62. Тем-то случаем и уговорил я нашего постояльца проводить меня до пятого мильного столбика. А он был служивый, силен, как смерть! Улизнули мы с последними петухами. Месячно было, что в полдень. Дошли до кладбища; ну, приятель мой завернул туда, значит, до ветру, а я песенки пою да звезды считаю. Оглянулся я на сопутника, а он, догола раздевшись, и всю одежу тут же у дороги и склал. У меня душа чуть в нос не ушла: ни жив ни мертв стою! А он обмочил одежу свою и вдруг волком перекинулся! Верьте, не шутю, коли соврал я — не видать мне достатка никакого! О чем бишь я? Ах вот — только он волком обернулся — и выть. А там в лес! Спервоначалу я и опомниться не мог, где я; потом подхожу, хочу его одежу поднять, а она уж каменная! Мало не подох я с перепугу, а меч таки выхватил и давай, палки-моталки, теней крошить, и так до самой усадьбы, пока к подруге не пришел. Вхожу — что привидение, сам без памяти, пот по желобку текет, в глазах муть, отдышался еле! Тут Мелисса моя ну дивиться, чего меня по ночам носит, да и говорит: «Что б тебе пораньше прийти? Как раз помог бы нам чуток: в усадьбе волк был да всю скотинку, живодер этакий, перерезал! Только и он не даром ушел: наш раб ему шею дротиком проколол». Выслушал я это и, во всю ночь глаз не сомкнувши, чуть рассвело, словно торгаш обобранный, как припущу до дому! Пробегая то место, где одежа каменная лежала, не нашел ничего, только крови маленечко. Домой прихожу — а там лежит служивый мой на постели, точно бык, а лекарь шею ему перевязывает. Тут я смекнул: оборотень! И уж наперед хоть убейте меня, с ним дружбу водить не стал. Об этом другие соображай, а я коли соврал, пусть демоны ваши на меня прогневаются».

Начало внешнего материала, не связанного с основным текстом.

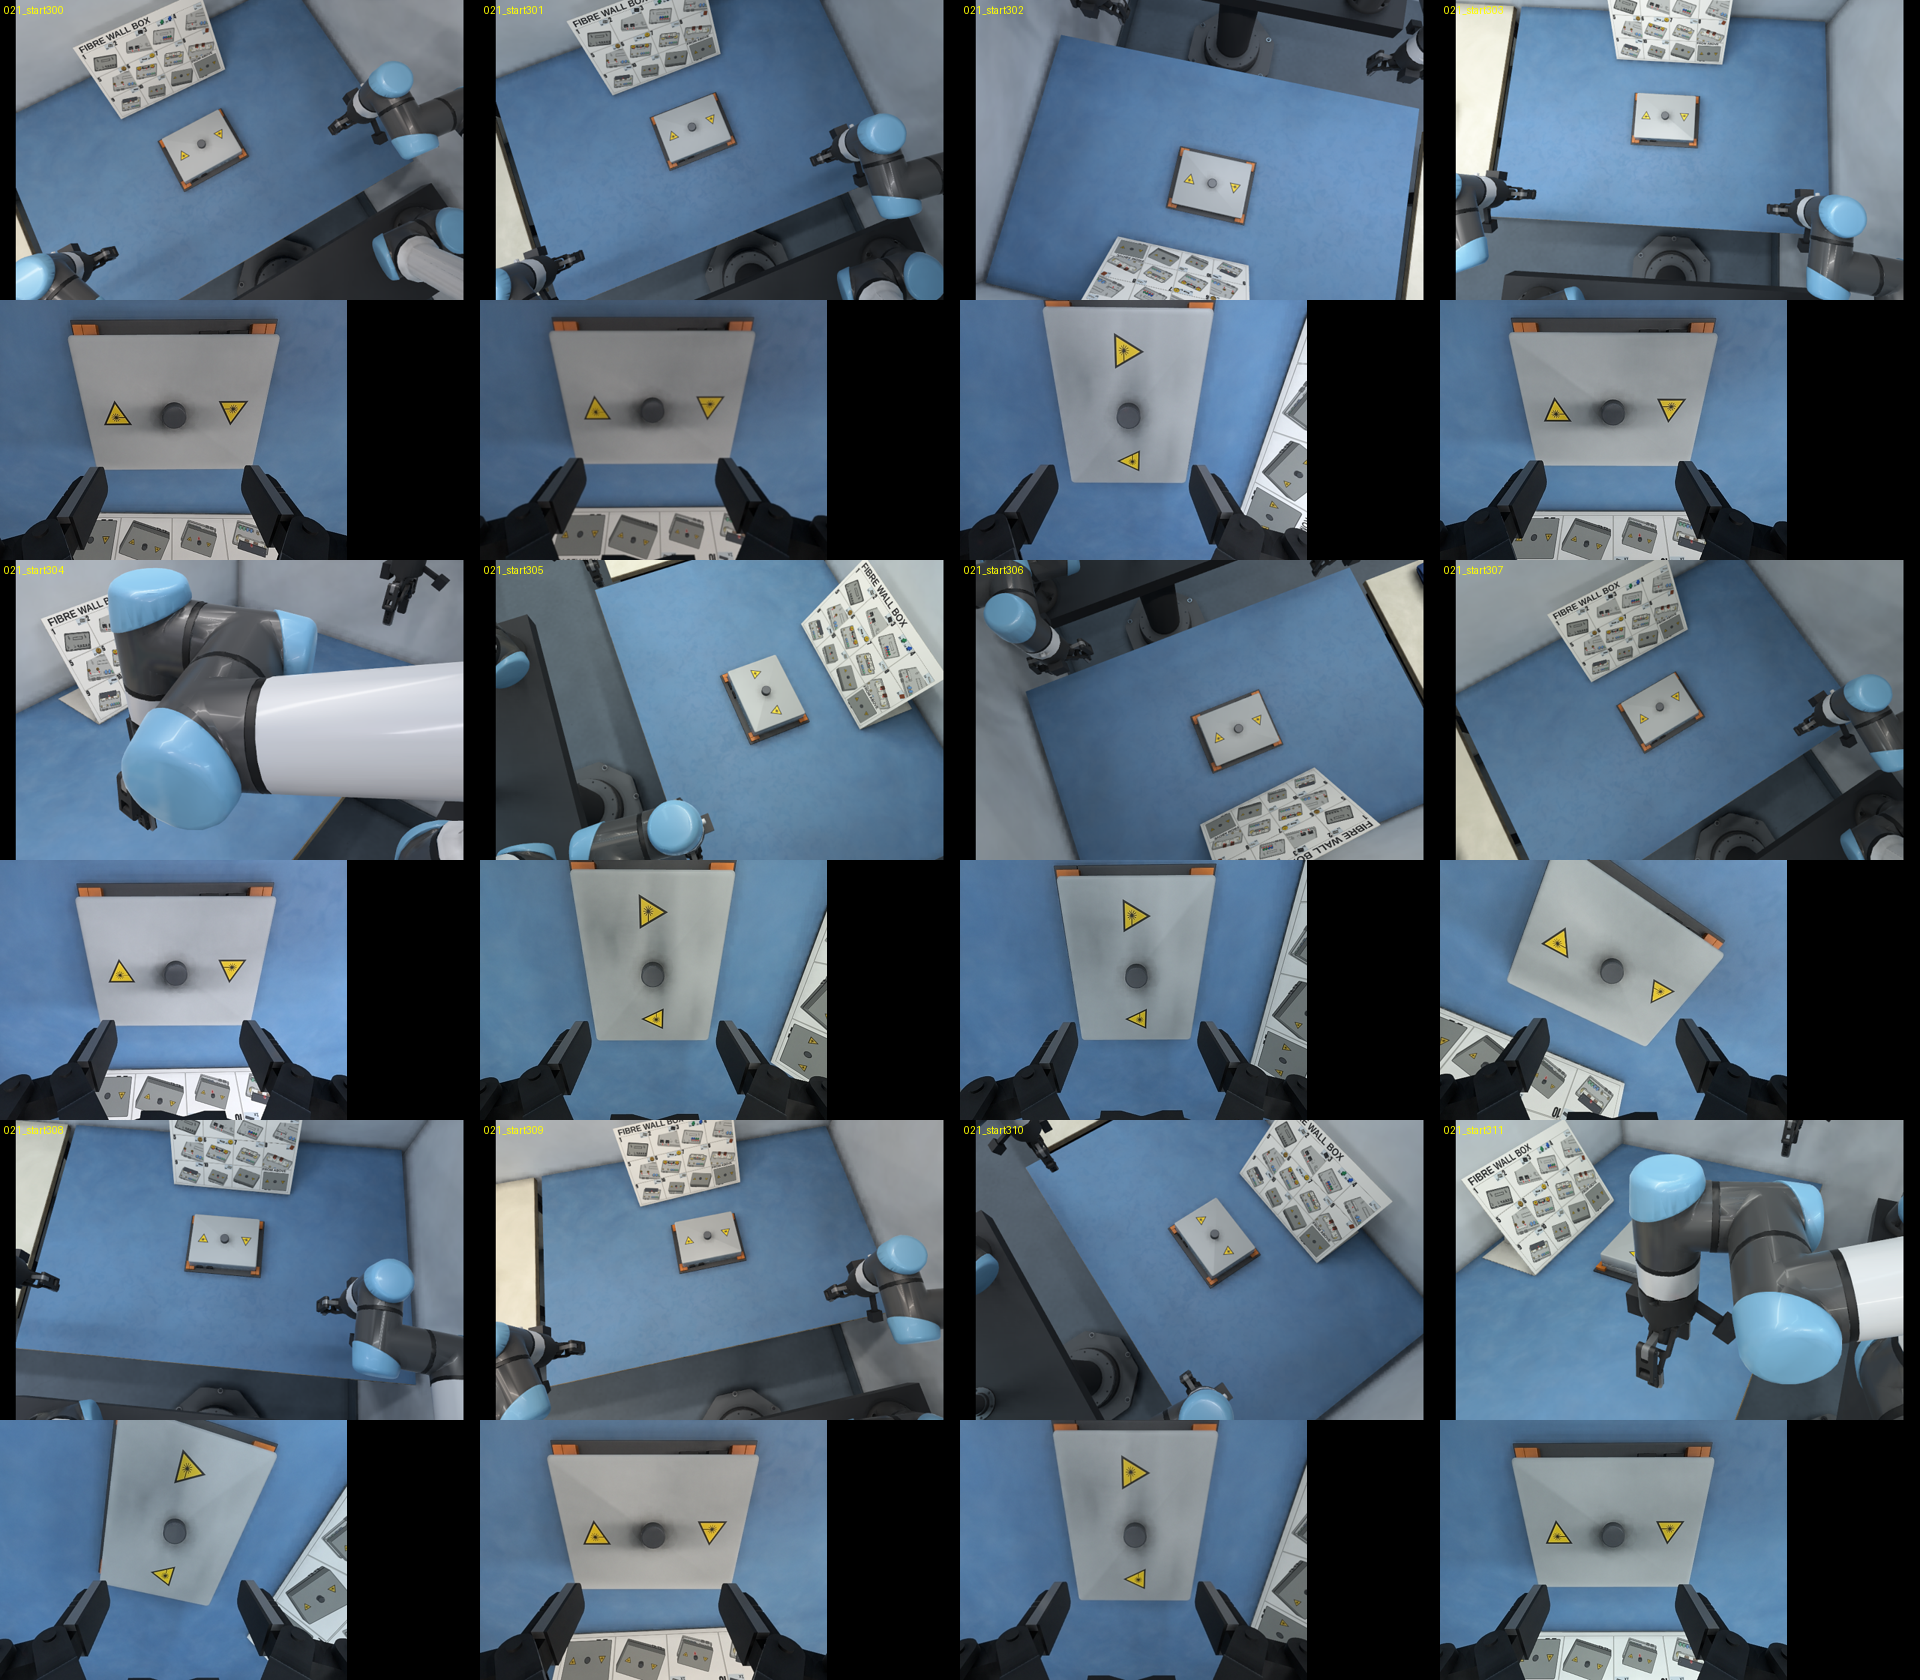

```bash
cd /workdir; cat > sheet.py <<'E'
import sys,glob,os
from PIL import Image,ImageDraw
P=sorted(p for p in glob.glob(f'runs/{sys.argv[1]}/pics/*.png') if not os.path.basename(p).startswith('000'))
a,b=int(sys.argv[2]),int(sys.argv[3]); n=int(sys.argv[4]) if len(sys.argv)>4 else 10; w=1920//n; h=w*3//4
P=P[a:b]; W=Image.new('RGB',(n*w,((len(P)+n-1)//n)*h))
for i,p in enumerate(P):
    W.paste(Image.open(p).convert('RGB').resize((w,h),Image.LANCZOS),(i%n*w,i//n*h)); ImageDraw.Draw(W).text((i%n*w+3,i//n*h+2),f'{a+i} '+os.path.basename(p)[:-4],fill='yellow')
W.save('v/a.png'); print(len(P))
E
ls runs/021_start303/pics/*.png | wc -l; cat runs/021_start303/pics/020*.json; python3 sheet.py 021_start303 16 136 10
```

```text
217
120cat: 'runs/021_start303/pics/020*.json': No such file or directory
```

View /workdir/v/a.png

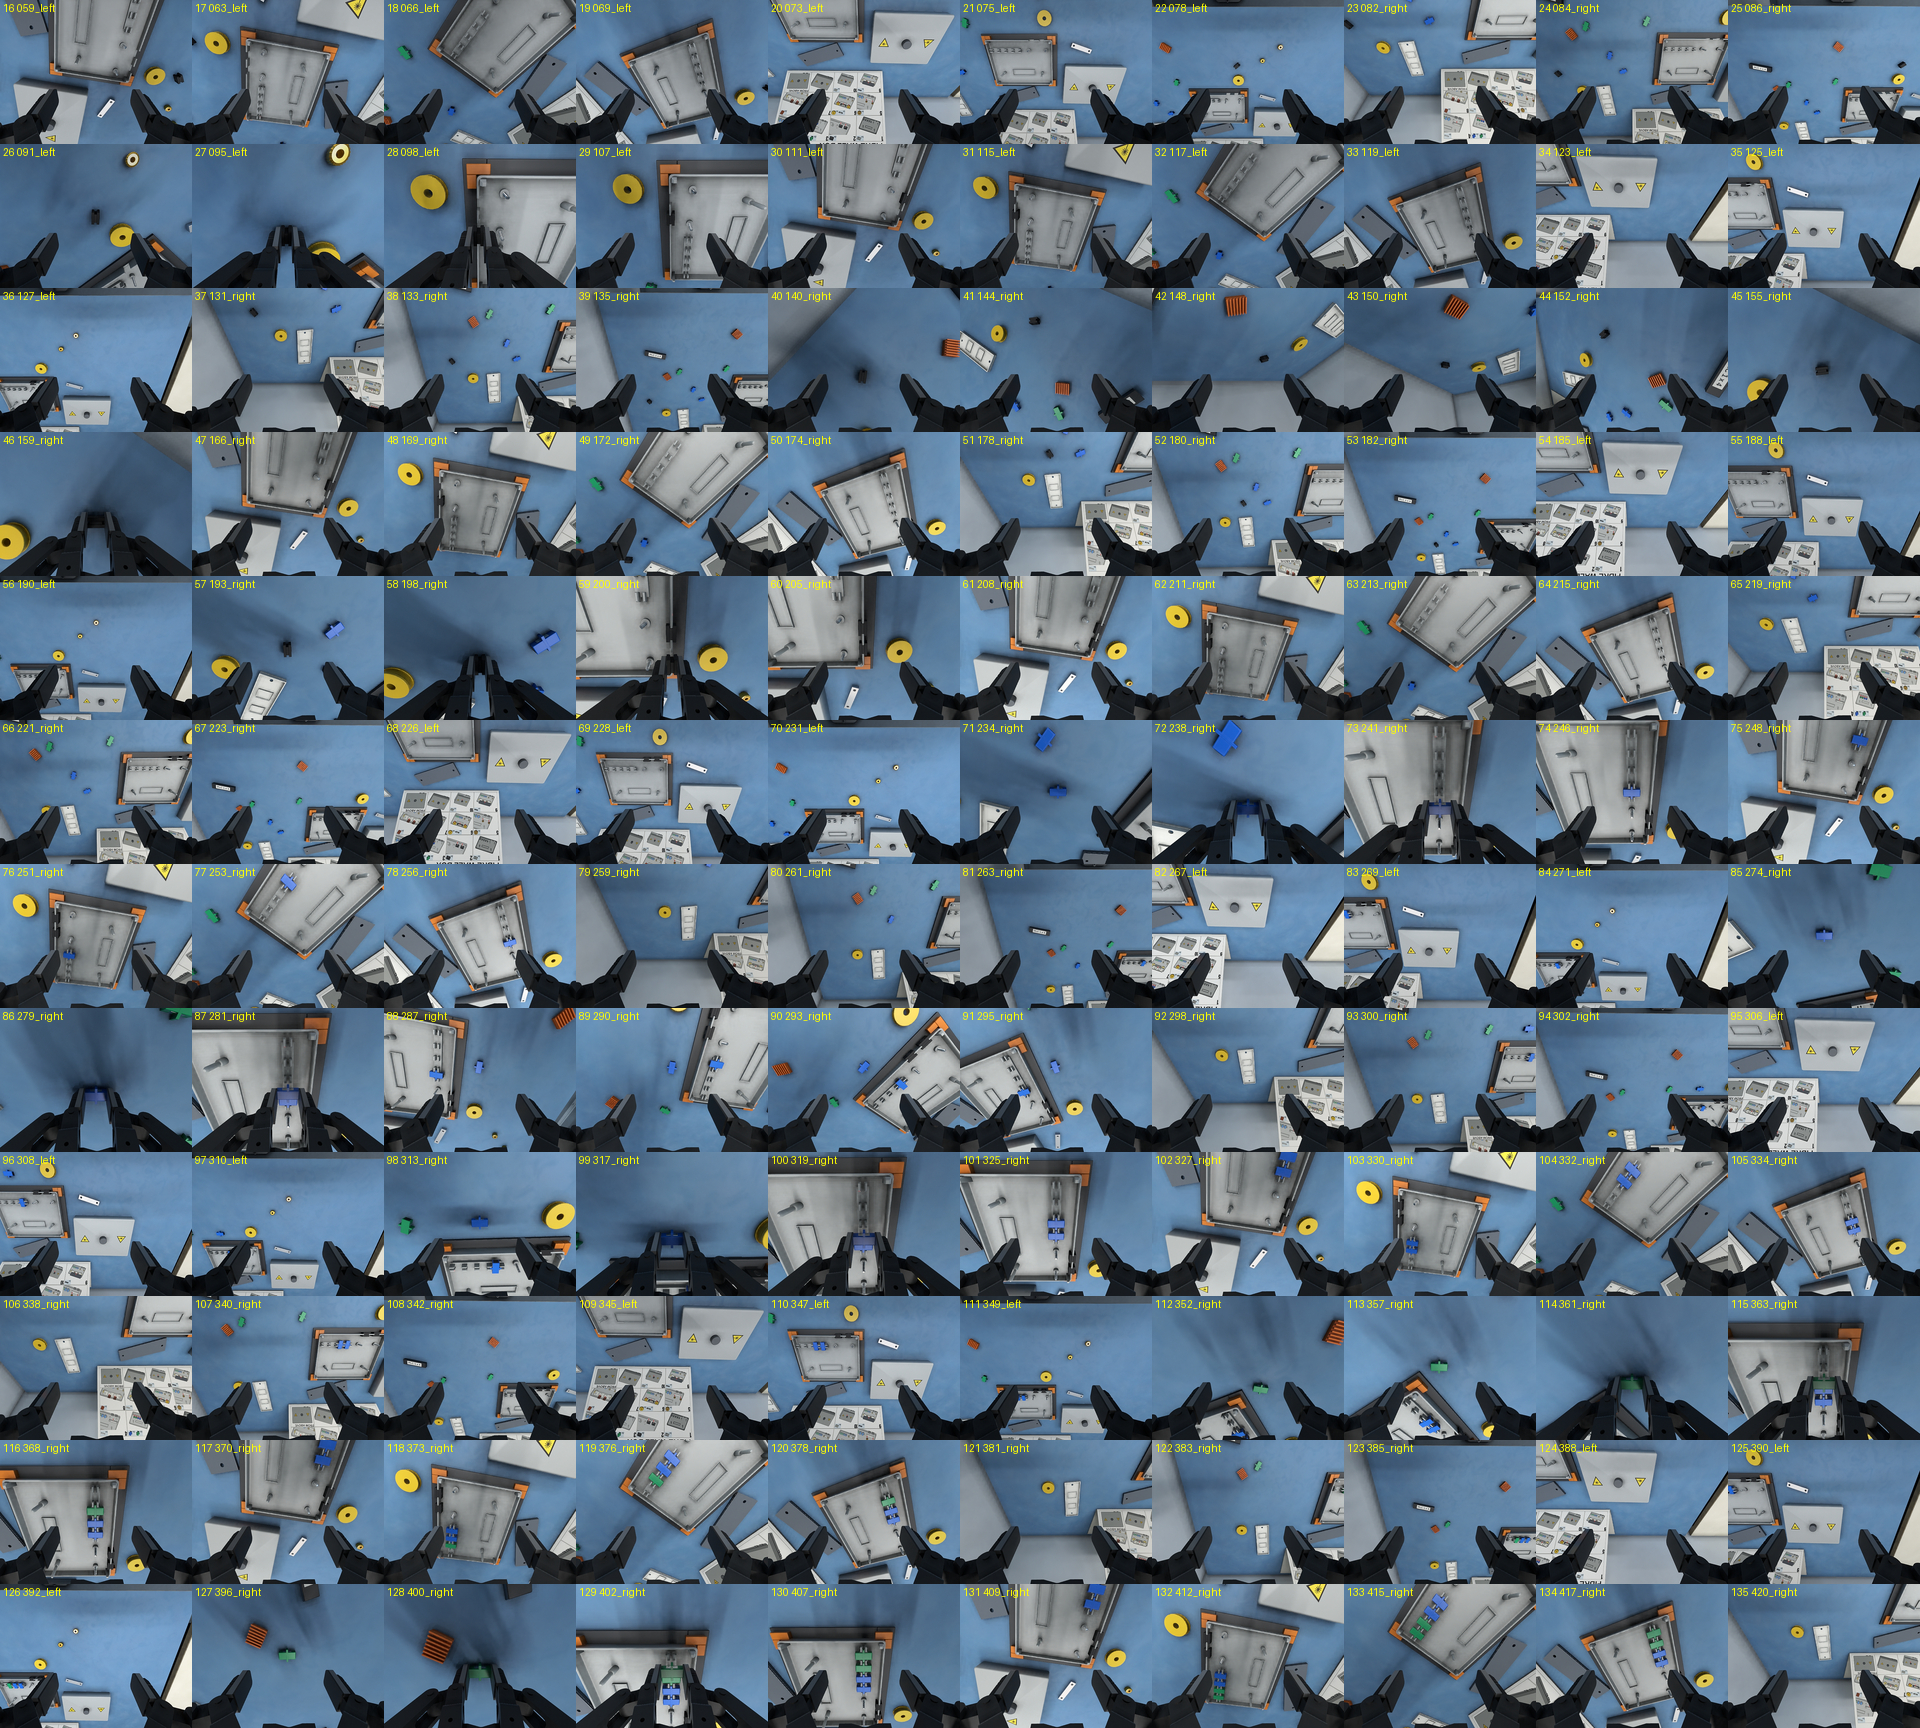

63. Все остолбенели от изумления, а Трималхион говорит: «Ну, дружище, и рассказец у тебя! Верь не верь, у меня волосы дыбом стали; знаю: Никерон пустяков травить не станет, человек надежный, не пустельга! Ну и я вам тоже — осел после соловья — ужас один расскажу. В те поры, как у меня еще грива была,— а жил я сызмальства не для своего удовольствия,— помер у самого у нашего наперсничек — жемчужинка, и умница, и все что хотите. Как, значит, по нем мать-то бедняжка заголосила, да и многие из наших тогда пригорюнились, а ведьмы как начали — словно собаки по зайцу гонять! Был тогда у нас каппадокиец один, верзила, никого не боялся, да и силища тоже: Юпитера разгневанного удержать мог! Этот не струсил: выхватил меч, за двери выскочил да, обмотавши нарочно руку левую, женщину в этом самом месте — чур, от слова не станется! — наскрозь и просадил! Слышим, воет; впрочем, врать не буду: самое-то не видали. Да только вернулся наш громила, повалился на кровать, а тело все синее, словно его бичом стегали: что значит — нечисть-то эта его потрогала! Заперли мы двери да и опять за прежнее. Только мать захотела мертвенького сынишку обнять, тронула — а там, видит, чучело соломенное лежит! Ни тебе сердца у него, ни кишок, ничегошеньки! Видно, ребенка-то ведьмы сцапали да заместо него куклу соломенную подсунули. Уж это вы мне поверьте, на том стою: и ведьмы есть, и духи ночные: все вверх дном подымут. И громила наш, верзила-то, после того уж не оправился, да и вообще скоро с ума спятил и помер».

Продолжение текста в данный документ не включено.